Я стояла перед ней, сложив руки. Ну, сказала она. В руке сигарета — Жена Командора сунула ее в рот и зажала губами, прикуривая. От этого губы ее тончали, выпускали крошечные вертикальные морщинки, как в рекламе губной помады. Зажигалка цвета слоновой кости. Сигареты, наверное, с черного рынка, подумала я, — это меня обнадежило. Даже теперь, хотя больше нет настоящих денег, черный рынок никуда не делся. Черный рынок остается всегда, и всегда остается то, что можно обменять. Эта женщина, значит, способна обойти правила. Но мне-то что обменивать?
Я с вожделением смотрела на сигарету. Для меня сигареты под запретом — а равно алкоголь и кофе.
Значит, со старым как его там не вышло, сказала она.
Да, госпожа, ответила я.
Она вроде как рассмеялась, потом закашлялась. Не повезло ему, сказала она.
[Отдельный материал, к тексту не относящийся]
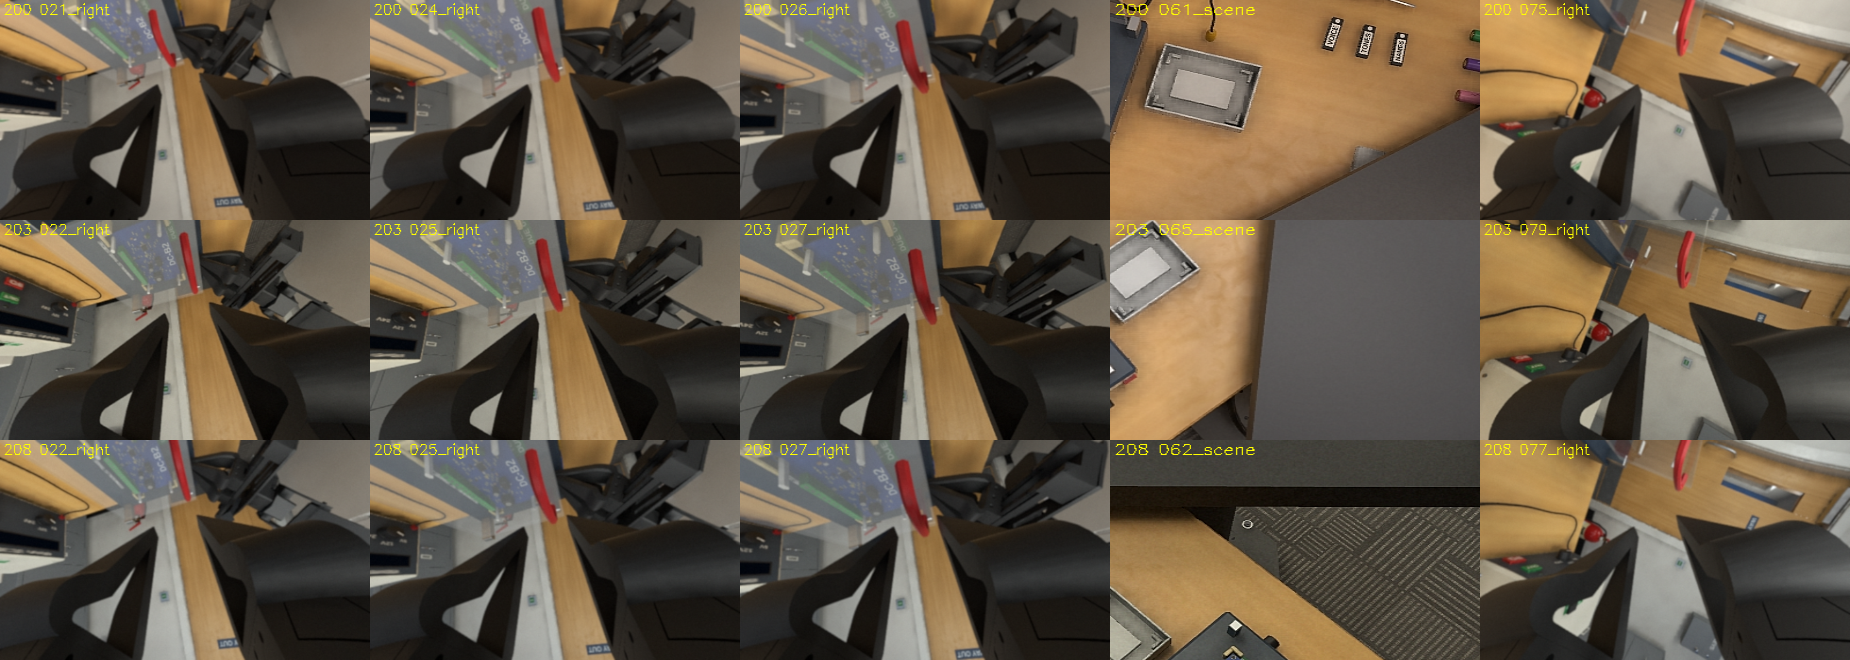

У тебя это второй, да?
Третий, госпожа, сказала я.
Да и тебе не подфартило, сказала она. Опять усмешливое перханье. Можешь сесть. Я это за правило не возьму, но сейчас можешь.
Я села на краешек стула с жесткой спинкой. Я не хотела озираться, не хотела показаться невнимательной; мраморная каминная полка справа, и зеркало над ней, и букет были тогда лишь тенями на грани видимости. Позже мне с лихвой достанет времени их разглядеть.